Mary Lasker was a powerful and tireless philanthropist and citizen lobbyist who advocated for increased funding for medical research. Also renowned for her work in urban beautification, Lasker made significant contributions to the landscaping of New York and Washington, D.C.
Lasker was born Mary Woodard in Wisconsin in 1900; her father was a banker and her mother was the founder of two local parks. After suffering frequent ear infections as a child, she resolved to forward medical research when she grew up, but she didn't realize that goal immediately. In 1923, she graduated from Radcliffe College and then studied briefly at Oxford. She moved to New York City where she began working at the Reinhardt Galleries and building an art collection, which included works by Renoir and Miró. In 1926, she married the gallery's owner, Paul Reinhardt; the marriage ended in divorce eight years later.
After leaving the art world, she married Albert Davis Lasker, the owner of Lord and Thomas advertising agency, in 1940. Together, they founded the Lasker Foundation in 1942, with the mission to support medical research and health programs. Even after the deaths of its founders (Albert died in 1952 of cancer), the foundation continues to recognize significant new research with the Lasker Award and many of the honorees have gone on to win the Nobel Prize.

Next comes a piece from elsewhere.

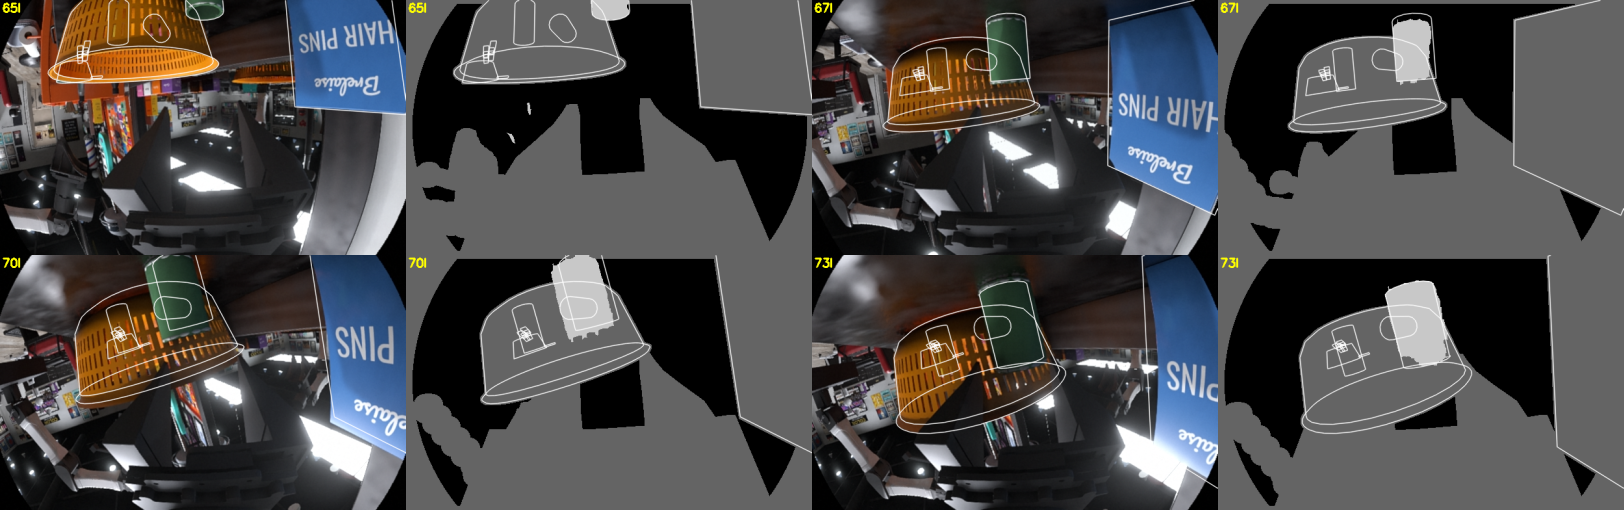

Lasker served formally on the boards of the American Cancer Society, Research to Prevent Blindness, and the Cancer Research Institute. But perhaps her most potent efforts were behind-the-scenes as a citizen lobbyist, persuading city, state, and federal officials to provide for funds for medical research on major diseases. She often had the ear of the president and was a particularly close friend of the Johnson administration. Her efforts pushed Congress to increase appropriations for the National Institutes of Health and to establish additional research centers focusing on specific diseases, such as the National Cancer Institute. In 1969, she was awarded the Presidential Medal of Freedom and two years later, became the driving force behind the National Cancer Act, which made cancer research a national priority. She even sold most of her art collection, because, she said, "I wanted to be able to give the money away." As she noted in 1985, "Without money, nothing gets done."
Her childhood love of parks and gardens fed her other great interest–beautifying urban spaces. Thanks to Lasker, three hundred donated cherry trees blossom every spring at the United Nations and lighted Christmas trees decorate Park Avenue every winter. She also funded flower plantings at many other locations around New York and Washington, D.C.
Lasker also served on the boards of the Museum for Modern Art, the Norton Simon Museum, and New York University. She received the Congressional Medal of Honor in 1989. Mary Lasker donated her papers and two extensive oral-history interviews to Columbia University, one in 1965 and one in 1982. She died in 1994, at age 93.